Minuscule 2268
- Text: Gospel of Mark 1:1-14
- Date: 13th century
- Script: Greek
- Now at: Duke University
- Size: 23.4 cm by 16.7 cm
- Category: none

= Minuscule 2268 =

Greek minuscule manuscript of the New Testament

Minuscule 2268 (in the Gregory-Aland numbering), ε 2058 (Soden's numbering), is a Greek minuscule manuscript of the New Testament. Paleographically it has been assigned to the 13th century. Only one leaf of the codex has survived.

== Description ==

The codex contains a small part of the Gospel of Mark 1:1-14 on 1 parchment leaf (23.4 cm by 16.7 cm). The text is written in one column per page, in 22 lines per page (15.3 by 12 cm).

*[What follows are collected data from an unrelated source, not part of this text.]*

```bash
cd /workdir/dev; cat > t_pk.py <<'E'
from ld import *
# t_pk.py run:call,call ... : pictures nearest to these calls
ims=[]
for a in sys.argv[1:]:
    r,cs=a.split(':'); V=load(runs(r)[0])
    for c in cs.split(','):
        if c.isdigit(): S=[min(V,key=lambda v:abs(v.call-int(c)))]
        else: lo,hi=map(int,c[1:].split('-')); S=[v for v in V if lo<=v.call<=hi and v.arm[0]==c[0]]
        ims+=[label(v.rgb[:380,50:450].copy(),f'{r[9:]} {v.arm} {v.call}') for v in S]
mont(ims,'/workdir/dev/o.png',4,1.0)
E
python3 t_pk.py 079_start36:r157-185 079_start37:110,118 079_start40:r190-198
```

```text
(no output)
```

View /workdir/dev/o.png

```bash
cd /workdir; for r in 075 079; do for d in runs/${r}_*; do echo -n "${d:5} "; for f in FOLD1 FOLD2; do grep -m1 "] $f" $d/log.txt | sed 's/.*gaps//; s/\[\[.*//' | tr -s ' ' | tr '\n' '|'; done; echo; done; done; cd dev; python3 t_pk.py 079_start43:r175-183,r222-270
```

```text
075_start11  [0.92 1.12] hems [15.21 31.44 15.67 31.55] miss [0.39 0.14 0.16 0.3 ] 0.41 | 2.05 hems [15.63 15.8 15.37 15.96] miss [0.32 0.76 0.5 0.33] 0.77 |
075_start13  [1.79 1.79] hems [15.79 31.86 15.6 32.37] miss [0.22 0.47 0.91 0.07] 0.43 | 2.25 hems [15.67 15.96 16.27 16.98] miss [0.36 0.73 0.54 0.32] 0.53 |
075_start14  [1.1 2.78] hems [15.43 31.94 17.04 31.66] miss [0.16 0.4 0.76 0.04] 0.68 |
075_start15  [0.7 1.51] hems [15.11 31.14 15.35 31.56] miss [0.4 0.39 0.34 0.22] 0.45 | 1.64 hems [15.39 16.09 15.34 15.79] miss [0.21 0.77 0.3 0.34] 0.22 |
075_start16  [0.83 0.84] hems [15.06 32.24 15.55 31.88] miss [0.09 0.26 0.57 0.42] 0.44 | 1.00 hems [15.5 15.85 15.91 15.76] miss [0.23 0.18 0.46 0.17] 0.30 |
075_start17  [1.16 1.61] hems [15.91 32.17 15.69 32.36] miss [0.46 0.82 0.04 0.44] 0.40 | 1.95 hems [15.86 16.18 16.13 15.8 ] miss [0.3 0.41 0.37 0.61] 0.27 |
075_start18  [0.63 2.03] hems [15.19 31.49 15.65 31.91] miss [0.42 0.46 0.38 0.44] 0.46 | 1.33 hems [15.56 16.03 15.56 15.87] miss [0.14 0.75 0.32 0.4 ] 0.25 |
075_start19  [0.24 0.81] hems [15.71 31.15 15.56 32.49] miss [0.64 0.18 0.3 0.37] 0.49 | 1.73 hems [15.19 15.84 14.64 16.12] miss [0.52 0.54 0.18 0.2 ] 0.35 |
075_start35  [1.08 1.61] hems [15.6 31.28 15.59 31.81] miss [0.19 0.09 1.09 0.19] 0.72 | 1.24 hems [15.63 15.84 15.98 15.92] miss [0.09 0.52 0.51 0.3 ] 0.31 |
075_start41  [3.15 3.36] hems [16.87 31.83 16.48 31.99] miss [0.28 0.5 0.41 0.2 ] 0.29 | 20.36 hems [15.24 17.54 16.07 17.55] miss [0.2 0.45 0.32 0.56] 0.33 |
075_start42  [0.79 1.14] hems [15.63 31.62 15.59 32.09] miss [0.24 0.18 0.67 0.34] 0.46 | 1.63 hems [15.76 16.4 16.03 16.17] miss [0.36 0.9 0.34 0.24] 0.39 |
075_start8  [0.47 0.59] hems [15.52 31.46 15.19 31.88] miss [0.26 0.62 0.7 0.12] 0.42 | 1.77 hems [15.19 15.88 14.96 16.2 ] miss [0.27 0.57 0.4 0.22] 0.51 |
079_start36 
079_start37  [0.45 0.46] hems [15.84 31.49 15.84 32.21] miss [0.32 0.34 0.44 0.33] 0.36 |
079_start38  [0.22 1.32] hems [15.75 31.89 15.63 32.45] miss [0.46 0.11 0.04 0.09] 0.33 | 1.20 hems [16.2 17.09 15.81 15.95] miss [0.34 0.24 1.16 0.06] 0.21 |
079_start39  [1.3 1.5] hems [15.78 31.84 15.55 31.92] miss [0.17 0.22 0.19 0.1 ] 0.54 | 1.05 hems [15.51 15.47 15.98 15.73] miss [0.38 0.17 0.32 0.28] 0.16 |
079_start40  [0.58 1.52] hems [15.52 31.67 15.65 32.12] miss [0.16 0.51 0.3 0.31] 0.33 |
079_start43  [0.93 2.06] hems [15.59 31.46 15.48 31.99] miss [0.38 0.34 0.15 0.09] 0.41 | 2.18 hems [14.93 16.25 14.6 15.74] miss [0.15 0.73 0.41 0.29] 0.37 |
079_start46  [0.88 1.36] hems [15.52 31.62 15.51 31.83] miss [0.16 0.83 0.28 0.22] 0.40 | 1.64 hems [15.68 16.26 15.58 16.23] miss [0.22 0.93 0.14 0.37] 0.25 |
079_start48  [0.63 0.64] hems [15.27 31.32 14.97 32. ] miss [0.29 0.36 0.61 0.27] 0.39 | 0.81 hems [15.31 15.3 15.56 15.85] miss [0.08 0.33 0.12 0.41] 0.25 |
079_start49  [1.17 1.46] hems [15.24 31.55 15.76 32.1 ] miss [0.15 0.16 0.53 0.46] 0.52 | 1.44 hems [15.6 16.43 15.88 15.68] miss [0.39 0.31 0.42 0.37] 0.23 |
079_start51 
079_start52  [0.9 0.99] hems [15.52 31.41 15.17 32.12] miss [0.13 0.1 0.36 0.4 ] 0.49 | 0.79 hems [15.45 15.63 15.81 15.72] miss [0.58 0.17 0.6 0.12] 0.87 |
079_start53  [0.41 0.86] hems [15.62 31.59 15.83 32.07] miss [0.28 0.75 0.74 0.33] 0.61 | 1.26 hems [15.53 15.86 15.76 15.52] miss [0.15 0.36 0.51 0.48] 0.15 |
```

The titles written in red ink, the initial letters in gold. The text is divided according to the Ammonian Sections, whose numbers are given at the margin, with references to the Eusebian Canons (written below Ammonian Section numbers). It contains pictures (portraits of the four Evangelist).

Kurt Aland the Greek text of the codex did not place it in any Category.
It was not examined by the Claremont Profile Method.

== History ==

The codex now is located in the Kenneth Willis Clark Collection of the Duke University (Gk MS 4) at Durham.